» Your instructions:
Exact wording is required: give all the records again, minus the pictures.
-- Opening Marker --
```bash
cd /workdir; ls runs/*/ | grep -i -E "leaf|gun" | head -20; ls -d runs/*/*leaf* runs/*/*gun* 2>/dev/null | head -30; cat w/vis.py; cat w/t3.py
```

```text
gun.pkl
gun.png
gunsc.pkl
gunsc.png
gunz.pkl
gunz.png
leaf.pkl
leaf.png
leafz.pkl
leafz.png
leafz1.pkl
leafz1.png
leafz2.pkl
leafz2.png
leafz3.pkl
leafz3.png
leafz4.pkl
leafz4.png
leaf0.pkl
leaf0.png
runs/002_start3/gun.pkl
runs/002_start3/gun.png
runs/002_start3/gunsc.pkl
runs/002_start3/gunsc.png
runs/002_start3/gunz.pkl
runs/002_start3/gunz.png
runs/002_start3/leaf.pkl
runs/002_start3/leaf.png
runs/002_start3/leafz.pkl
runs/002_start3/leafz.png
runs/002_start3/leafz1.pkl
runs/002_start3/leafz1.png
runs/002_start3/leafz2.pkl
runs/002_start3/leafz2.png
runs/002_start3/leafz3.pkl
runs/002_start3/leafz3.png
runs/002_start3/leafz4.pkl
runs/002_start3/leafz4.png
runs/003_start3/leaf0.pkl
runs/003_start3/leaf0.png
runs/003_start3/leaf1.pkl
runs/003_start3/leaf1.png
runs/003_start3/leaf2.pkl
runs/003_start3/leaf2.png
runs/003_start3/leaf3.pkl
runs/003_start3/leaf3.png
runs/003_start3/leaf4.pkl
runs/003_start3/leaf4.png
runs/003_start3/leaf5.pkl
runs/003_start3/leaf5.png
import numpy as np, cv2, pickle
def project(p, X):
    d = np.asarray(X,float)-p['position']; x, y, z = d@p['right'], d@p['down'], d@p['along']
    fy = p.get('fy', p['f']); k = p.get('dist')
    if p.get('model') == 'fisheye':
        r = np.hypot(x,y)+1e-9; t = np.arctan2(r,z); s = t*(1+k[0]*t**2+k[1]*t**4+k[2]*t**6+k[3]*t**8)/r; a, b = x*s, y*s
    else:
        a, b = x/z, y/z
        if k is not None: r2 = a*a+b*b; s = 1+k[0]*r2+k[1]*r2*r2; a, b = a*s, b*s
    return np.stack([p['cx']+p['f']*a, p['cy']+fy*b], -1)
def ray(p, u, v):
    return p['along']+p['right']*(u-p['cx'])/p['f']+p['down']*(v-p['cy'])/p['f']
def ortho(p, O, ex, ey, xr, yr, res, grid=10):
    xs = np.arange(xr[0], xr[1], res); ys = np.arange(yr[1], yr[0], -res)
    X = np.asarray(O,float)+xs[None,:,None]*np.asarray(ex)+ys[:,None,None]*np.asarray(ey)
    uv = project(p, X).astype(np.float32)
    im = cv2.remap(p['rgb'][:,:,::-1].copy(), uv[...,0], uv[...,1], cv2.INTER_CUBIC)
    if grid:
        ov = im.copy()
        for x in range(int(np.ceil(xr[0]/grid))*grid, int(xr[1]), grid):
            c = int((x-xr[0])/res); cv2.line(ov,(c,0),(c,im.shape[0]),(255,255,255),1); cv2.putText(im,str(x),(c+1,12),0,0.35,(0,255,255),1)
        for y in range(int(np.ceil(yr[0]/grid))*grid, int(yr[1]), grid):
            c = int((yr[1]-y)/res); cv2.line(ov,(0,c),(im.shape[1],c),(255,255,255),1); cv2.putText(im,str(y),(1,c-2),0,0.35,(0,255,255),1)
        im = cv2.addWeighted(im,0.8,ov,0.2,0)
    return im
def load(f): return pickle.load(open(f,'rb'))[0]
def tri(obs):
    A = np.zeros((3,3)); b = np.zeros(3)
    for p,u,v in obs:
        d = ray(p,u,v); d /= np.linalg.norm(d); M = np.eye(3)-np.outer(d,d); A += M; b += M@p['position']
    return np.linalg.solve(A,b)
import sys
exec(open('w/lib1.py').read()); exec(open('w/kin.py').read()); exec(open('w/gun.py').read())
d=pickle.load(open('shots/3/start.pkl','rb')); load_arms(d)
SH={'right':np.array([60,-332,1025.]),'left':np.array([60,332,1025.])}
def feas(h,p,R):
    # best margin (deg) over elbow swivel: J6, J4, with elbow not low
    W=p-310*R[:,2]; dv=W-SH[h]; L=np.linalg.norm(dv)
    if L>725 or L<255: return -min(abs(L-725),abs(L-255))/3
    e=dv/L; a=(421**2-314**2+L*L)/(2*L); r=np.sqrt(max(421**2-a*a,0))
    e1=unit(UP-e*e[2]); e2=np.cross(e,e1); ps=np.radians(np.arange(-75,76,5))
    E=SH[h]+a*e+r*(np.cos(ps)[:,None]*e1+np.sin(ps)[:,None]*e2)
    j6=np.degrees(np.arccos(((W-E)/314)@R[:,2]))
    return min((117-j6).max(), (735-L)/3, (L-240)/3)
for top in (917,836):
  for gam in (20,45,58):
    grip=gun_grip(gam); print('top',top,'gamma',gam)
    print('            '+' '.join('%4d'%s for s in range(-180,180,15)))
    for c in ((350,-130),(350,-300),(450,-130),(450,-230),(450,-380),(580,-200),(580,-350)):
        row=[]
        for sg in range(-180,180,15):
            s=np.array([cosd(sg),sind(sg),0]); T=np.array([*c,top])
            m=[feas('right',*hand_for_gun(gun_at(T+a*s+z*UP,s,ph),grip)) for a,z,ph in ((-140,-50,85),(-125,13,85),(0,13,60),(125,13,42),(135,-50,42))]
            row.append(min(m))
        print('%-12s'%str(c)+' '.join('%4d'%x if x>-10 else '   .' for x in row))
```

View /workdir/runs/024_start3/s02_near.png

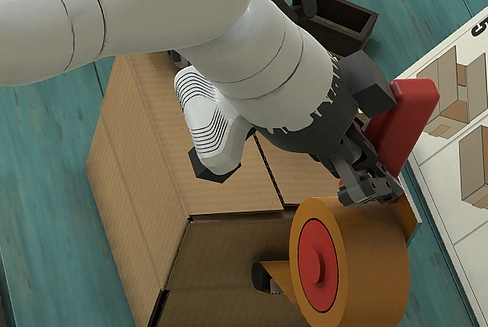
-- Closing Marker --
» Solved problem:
```bash
cd /workdir; ls runs/*/ | grep -i -E "leaf|gun" | head -20; ls -d runs/*/*leaf* runs/*/*gun* 2>/dev/null | head -30; cat w/vis.py; cat w/t3.py
```

```text
gun.pkl
gun.png
gunsc.pkl
gunsc.png
gunz.pkl
gunz.png
leaf.pkl
leaf.png
leafz.pkl
leafz.png
leafz1.pkl
leafz1.png
leafz2.pkl
leafz2.png
leafz3.pkl
leafz3.png
leafz4.pkl
leafz4.png
leaf0.pkl
leaf0.png
runs/002_start3/gun.pkl
runs/002_start3/gun.png
runs/002_start3/gunsc.pkl
runs/002_start3/gunsc.png
runs/002_start3/gunz.pkl
runs/002_start3/gunz.png
runs/002_start3/leaf.pkl
runs/002_start3/leaf.png
runs/002_start3/leafz.pkl
runs/002_start3/leafz.png
runs/002_start3/leafz1.pkl
runs/002_start3/leafz1.png
runs/002_start3/leafz2.pkl
runs/002_start3/leafz2.png
runs/002_start3/leafz3.pkl
runs/002_start3/leafz3.png
runs/002_start3/leafz4.pkl
runs/002_start3/leafz4.png
runs/003_start3/leaf0.pkl
runs/003_start3/leaf0.png
runs/003_start3/leaf1.pkl
runs/003_start3/leaf1.png
runs/003_start3/leaf2.pkl
runs/003_start3/leaf2.png
runs/003_start3/leaf3.pkl
runs/003_start3/leaf3.png
runs/003_start3/leaf4.pkl
runs/003_start3/leaf4.png
runs/003_start3/leaf5.pkl
runs/003_start3/leaf5.png
import numpy as np, cv2, pickle
def project(p, X):
    d = np.asarray(X,float)-p['position']; x, y, z = d@p['right'], d@p['down'], d@p['along']
    fy = p.get('fy', p['f']); k = p.get('dist')
    if p.get('model') == 'fisheye':
        r = np.hypot(x,y)+1e-9; t = np.arctan2(r,z); s = t*(1+k[0]*t**2+k[1]*t**4+k[2]*t**6+k[3]*t**8)/r; a, b = x*s, y*s
    else:
        a, b = x/z, y/z
        if k is not None: r2 = a*a+b*b; s = 1+k[0]*r2+k[1]*r2*r2; a, b = a*s, b*s
    return np.stack([p['cx']+p['f']*a, p['cy']+fy*b], -1)
def ray(p, u, v):
    return p['along']+p['right']*(u-p['cx'])/p['f']+p['down']*(v-p['cy'])/p['f']
def ortho(p, O, ex, ey, xr, yr, res, grid=10):
    xs = np.arange(xr[0], xr[1], res); ys = np.arange(yr[1], yr[0], -res)
    X = np.asarray(O,float)+xs[None,:,None]*np.asarray(ex)+ys[:,None,None]*np.asarray(ey)
    uv = project(p, X).astype(np.float32)
    im = cv2.remap(p['rgb'][:,:,::-1].copy(), uv[...,0], uv[...,1], cv2.INTER_CUBIC)
    if grid:
        ov = im.copy()
        for x in range(int(np.ceil(xr[0]/grid))*grid, int(xr[1]), grid):
            c = int((x-xr[0])/res); cv2.line(ov,(c,0),(c,im.shape[0]),(255,255,255),1); cv2.putText(im,str(x),(c+1,12),0,0.35,(0,255,255),1)
        for y in range(int(np.ceil(yr[0]/grid))*grid, int(yr[1]), grid):
            c = int((yr[1]-y)/res); cv2.line(ov,(0,c),(im.shape[1],c),(255,255,255),1); cv2.putText(im,str(y),(1,c-2),0,0.35,(0,255,255),1)
        im = cv2.addWeighted(im,0.8,ov,0.2,0)
    return im
def load(f): return pickle.load(open(f,'rb'))[0]
def tri(obs):
    A = np.zeros((3,3)); b = np.zeros(3)
    for p,u,v in obs:
        d = ray(p,u,v); d /= np.linalg.norm(d); M = np.eye(3)-np.outer(d,d); A += M; b += M@p['position']
    return np.linalg.solve(A,b)
import sys
exec(open('w/lib1.py').read()); exec(open('w/kin.py').read()); exec(open('w/gun.py').read())
d=pickle.load(open('shots/3/start.pkl','rb')); load_arms(d)
SH={'right':np.array([60,-332,1025.]),'left':np.array([60,332,1025.])}
def feas(h,p,R):
    # best margin (deg) over elbow swivel: J6, J4, with elbow not low
    W=p-310*R[:,2]; dv=W-SH[h]; L=np.linalg.norm(dv)
    if L>725 or L<255: return -min(abs(L-725),abs(L-255))/3
    e=dv/L; a=(421**2-314**2+L*L)/(2*L); r=np.sqrt(max(421**2-a*a,0))
    e1=unit(UP-e*e[2]); e2=np.cross(e,e1); ps=np.radians(np.arange(-75,76,5))
    E=SH[h]+a*e+r*(np.cos(ps)[:,None]*e1+np.sin(ps)[:,None]*e2)
    j6=np.degrees(np.arccos(((W-E)/314)@R[:,2]))
    return min((117-j6).max(), (735-L)/3, (L-240)/3)
for top in (917,836):
  for gam in (20,45,58):
    grip=gun_grip(gam); print('top',top,'gamma',gam)
    print('            '+' '.join('%4d'%s for s in range(-180,180,15)))
    for c in ((350,-130),(350,-300),(450,-130),(450,-230),(450,-380),(580,-200),(580,-350)):
        row=[]
        for sg in range(-180,180,15):
            s=np.array([cosd(sg),sind(sg),0]); T=np.array([*c,top])
            m=[feas('right',*hand_for_gun(gun_at(T+a*s+z*UP,s,ph),grip)) for a,z,ph in ((-140,-50,85),(-125,13,85),(0,13,60),(125,13,42),(135,-50,42))]
            row.append(min(m))
        print('%-12s'%str(c)+' '.join('%4d'%x if x>-10 else '   .' for x in row))
```

View /workdir/runs/024_start3/s02_near.png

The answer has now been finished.